· Resource · 3 min read
Basic flow analysis using R
A basic explainer on how to use R to analyze your flow cytometry data.
Sometimes Flowjo isn’t the best way to analyze your data (I know, gasp…), sometimes it’s not available to you or you simply don’t like it. Don’t worry you can also use R! Here I’ll show how I analyzed some (very basic) flow cytometry data. In this case using R was less work for me because I had a lot of samples and a simple readout.
In this example I’m using flow cytometry to make some basic dose response curve, but you can apply it to anything you like, it’s about the principle. The data here is binding of Influenza HA to a cell line, I diluted the HA to see some sort of curve as you might in a ELISA. But that’s not important, to the analysis!
First, what libraries do you need?
library(flowCore) # allows for loading of fcs files
library(flowWorkspace) # useful for gating etc.
library(tidyverse) # you can't do anything without the tidyverse
library(ggcyto) # plotting facs plots
library(cowplot) # prettify your plots
library(ggsci) # get the nature color scheme!
library(here) # convenient way to locate your data as a subdirectory of where your R file is
Now let’s load the data!
fs = read.flowSet(path="data",pattern = ".fcs",alter.names = T)

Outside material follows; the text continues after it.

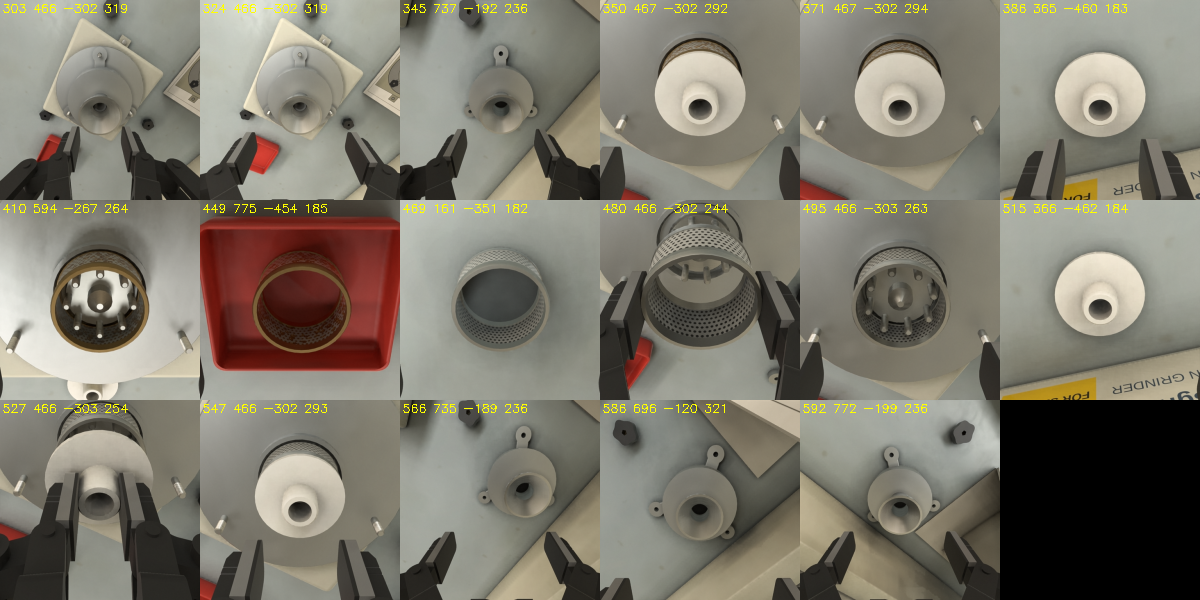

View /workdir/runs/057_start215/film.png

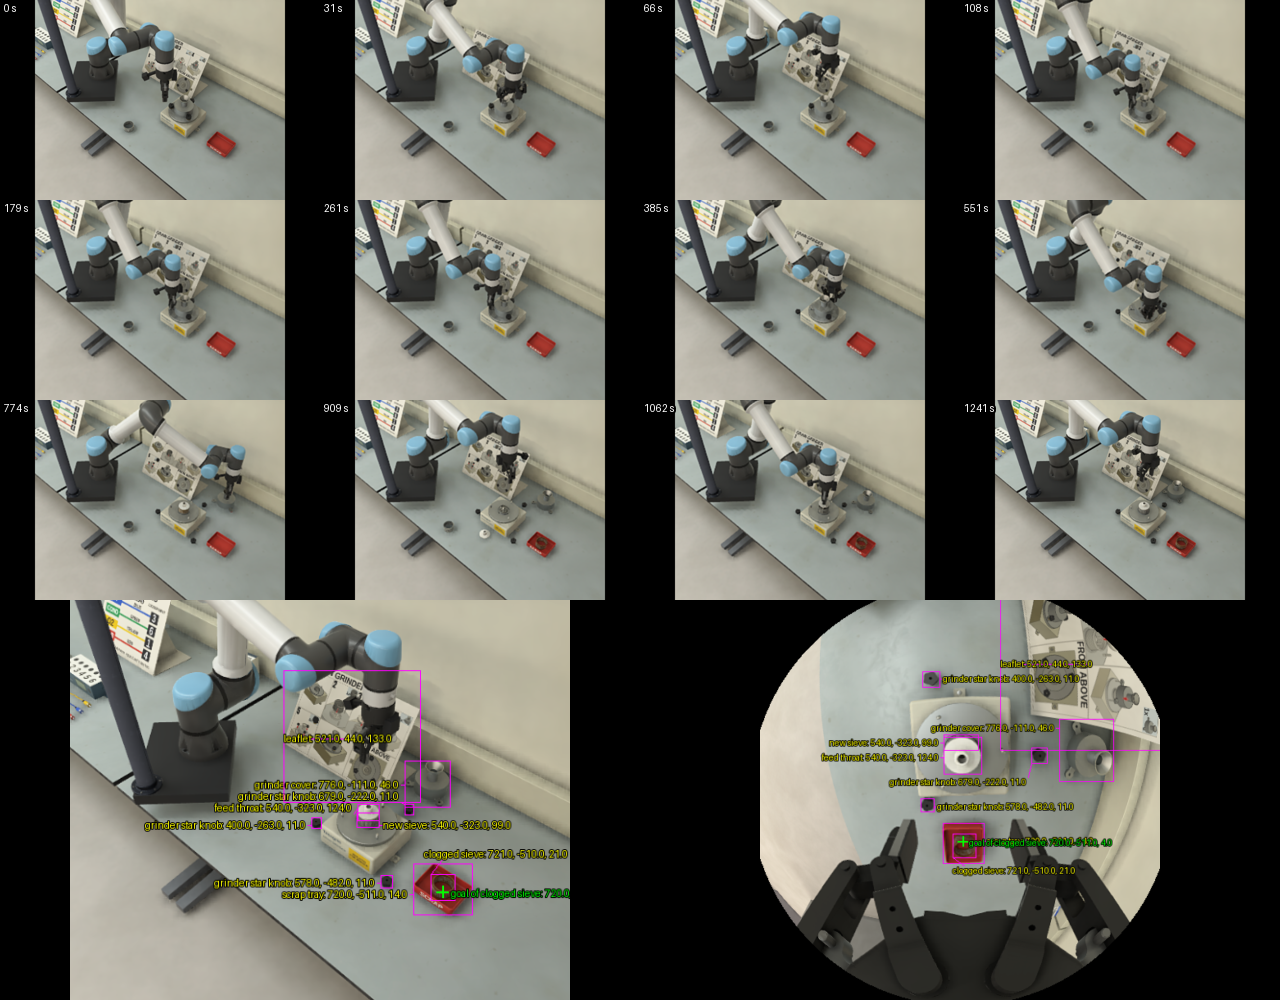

Now I have all my (conveniently named) fcs files loaded in ‘fs’ I can start gating and adjusting my gates (this is needed once and a bit annoying). We start by making a gating set ‘gs’, make our first gate and view the result.
gs <- GatingSet(fs)
g.singlets = polygonGate(filterId = "Singlets","FSC.A"=c(3e4,25e4,25e4,2e4),"FSC.H"=c(0e4,12e4,18e4,6e4)) # define gate
ggcyto(gs[[1]],aes(x=FSC.A,y=FSC.H),subset="root")+geom_hex(bins = 200)+geom_gate(g.singlets)+ggcyto_par_set(limits = "instrument") # check gate
After adjusting the coordinates to our liking we can add the gate to the gating set and recalculate it.
gs_pop_add(gs,g.singlets) # add gate to GatingSet
recompute(gs) # recompute GatingSet
Next we want to add another gate, so we repeat as before with different parameters and withing the previous gate.
g.live <- polygonGate(filterId = "Live","FSC.A"=c(6e4,17e4,17e4,6e4),"SSC.A"=c(1e4,7e4,17e4,7e4)) # define gate
ggcyto(gs[[1]],aes(x=FSC.A,y=SSC.A),subset="Singlets")+geom_hex(bins = 200)+geom_gate(g.live)+ggcyto_par_set(limits = "instrument") # check gate
gs_pop_add(gs,g.live,parent="Singlets") # add gate to GatingSet
recompute(gs) # recompute GatingSet
This is the population I’m interested in and I want to know the mean fluorescent intensity (MFI) of the HA (mPlum), but I want to know this for all the different concentrations I used, so let’s get the MFI and categorize our data based on the fcs filename.
df=as_tibble(gs_pop_get_stats(gs, nodes="Live",type = pop.MFI)) # this gets the MFI of all samples and fluophores
df$HAconc = as.numeric(str_extract(df$sample, "[:digit:]+(?=ng)")) # this makes a column of the HA concentration based on the filename
This results in this table with the MFI and the concentration. 
So now I just have to plot the concentration versus the MFI (I did triplicates, which is why there’s a confidence interval).
ggplot(df, aes(x = HAconc, y = mPlum)) +
geom_smooth(aes(color = HA))+
scale_x_reverse()+
scale_color_npg() +
theme_half_open() +
labs(x = "HA mPlum [ng/ml]", y = "MFI HA mPlum")
ggsave("HA.pdf") # save a nice pdf
This results in a nice graph with control, a FACS based ELISA if you will, entirely analyzed in R. Happy coding and flowing!